Могучим здоровьем Лека не отличался, и начавшаяся война не разлучила его с Петербургом. Он надел полувоенную форму и совмещал университетские лекции с работой в каких-то патриотических заведениях и комиссиях. Как положено либералу и к тому же филологу, он встретил падение императорской власти с восторгом, а октябрьский переворот с полным непониманием, но все эти перемены не касались главного: Петербург, его Петербург (имени «Петроград» он так и не освоил) оставался Петербургом.

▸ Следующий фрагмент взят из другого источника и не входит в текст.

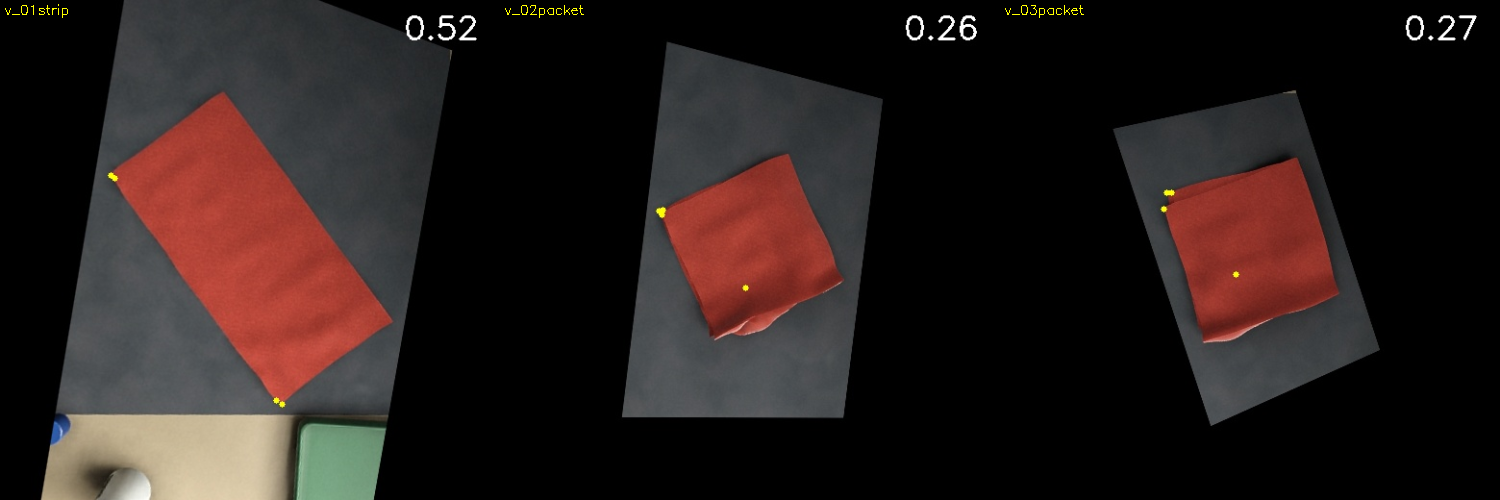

Жизнь становилась труднее. Прервалась связь с Одессой, а когда страна собралась воедино, выяснилось, что престарелый отец уже не сможет содержать его, как прежде. Символом перемен для приехавшего в Одессу Леки стала статуя матушки-императрицы на Екатерининской, закутанная в тряпье со звездой, венчающей это пугало. Большинство одесских друзей оказались в эмиграции, а иные стали скромными служащими, пытаясь найти себе место в круто изменившемся быте.
Вернувшись на север и походив на биржу труда, Лека убедился, что в том, чему его учили в университете, большой потребности у народа пока еще не появилось. Правда, ему предоставили возможность участвовать в ликвидации неграмотности, но работа с великовозрастными учениками, ласково называвшими его «наш буржуй» и мило издевавшимися над его моноклем, Леку тяготила, и поэтому, когда он узнал, что его Петербургу требуются пожарные, Лека без сожаления оставил свою педагогическую деятельность и поступил, как он говорил, в пожарную часть. К немаловажным преимуществам этой своей новой должности Лека относил обеспечение «производственной» одеждой и «спецпитанием». Первое обстоятельство позволяло ему надолго сохранить остатки своего прежнего гардероба, а второе — не считать каждую копейку и давало возможность время от времени бывать в Одессе, иногда даже путешествуя первым или вторым классом.
Весть о поступлении Леки в пожарники распространялась медленно, но верно, и со временем достигла остатков одесского высшего света в самой Одессе, в Константинополе, Белграде, Париже. Более всего были шокированы те его одесские знакомые, которые с южной предприимчивостью уже как-то сумели приспособиться к новой жизни. Впрочем, все это обсуждалось заглазно. Когда же Лека появлялся в Одессе, его принимали в лучших традициях местного бомонда — ласково и почтительно, ибо никто уже не удивлялся превратностям судеб. Так принимали его и в семье моего отца — в далекое, навсегда ушедшее «мирное» время Лека был его восприемником, и потому, разумеется, когда он сам этого не слышал, его называли здесь «кум-пожарник».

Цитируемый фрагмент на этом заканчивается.